A striking resemblance to a warning photo on a pack of cigarettes has a woman furious.
Jodi Charles was horrified when she saw the image on a friend's package of cigarettes, saying it was a photo of her father who passed away in 2015. She said that her dad did not give his consent to use the photo for the advertisement.
"I am 110 per cent sure it is him and that there is no way he gave permission for such a terrible picture to be used. It's terribly upsetting," she said.
Although he was a smoker, the former ambulance driver passed away from bone marrow problems, septicemia and lymphoma, all which were unrelated to his tobacco use.
It was Jodi's 14-year-old daughter that noticed the picture on the packaging.
"My friend who smokes tobacco came round on Tuesday and my 14-year-old daughter picked up the wrapper," said the mother-of-two. "She ran into the room and said, 'Look, it's granddad!"
"When I saw that photo, I just said, 'Oh my God.' I just knew without any doubt that it was dad. I was horrified."
Jodi showed the package to her mother Marina Morton, who is also convinced that is a photo of her late-husband.
Hospitalized for 10 months at Basildon University Hospital in Essex, he was on life support in the intensive care unit on 3 occasions.
That is when Jodi suspects the photo must have been taken, which shows a man lying unconscious in a hospital bed with a breathing tube in his mouth.
"The whole picture looks exactly like him. His eyes were puffed up when he was in intensive care and they are in the photo too," Jodi says.
The hospital denies this claim and the European Commission says the image is of someone else entirely.
The EU said it "cannot give out further information on their identity in order to protect the rights of the individuals depicted."

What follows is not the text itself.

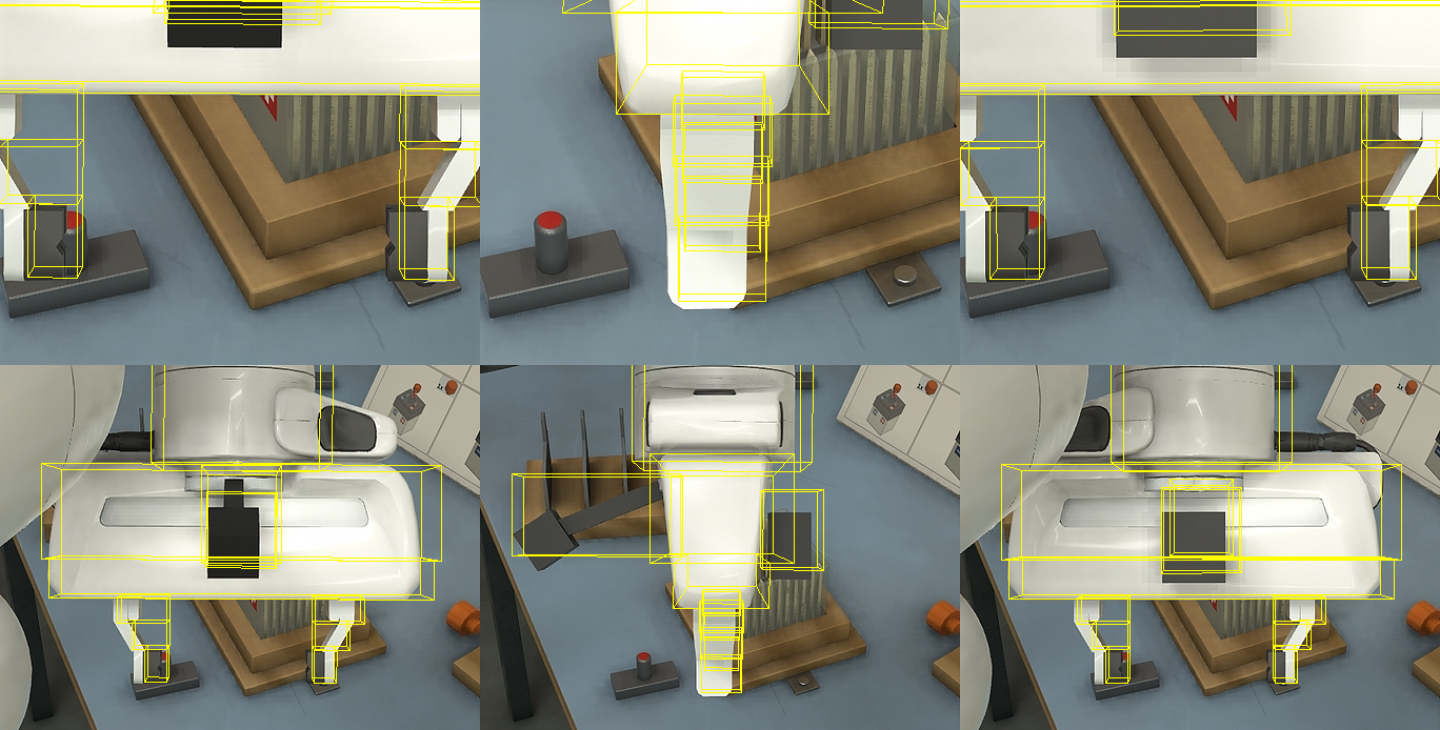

"We are very sorry for the distress caused to this young lady who believes that her father is depicted in this health warning. However, having checked the details of her father against the identity of the person depicted, we can categorically state that the person in this picture is not David Ross," a European Commission spokesman said. "Any similarity with other individuals is purely coincidental."
Jodi and her family are not convinced and wants the brand to stop using the photo.
"It is morally wrong and extremely distressing for the whole family."
What do you think? Should the cigarette company pull the advertisement?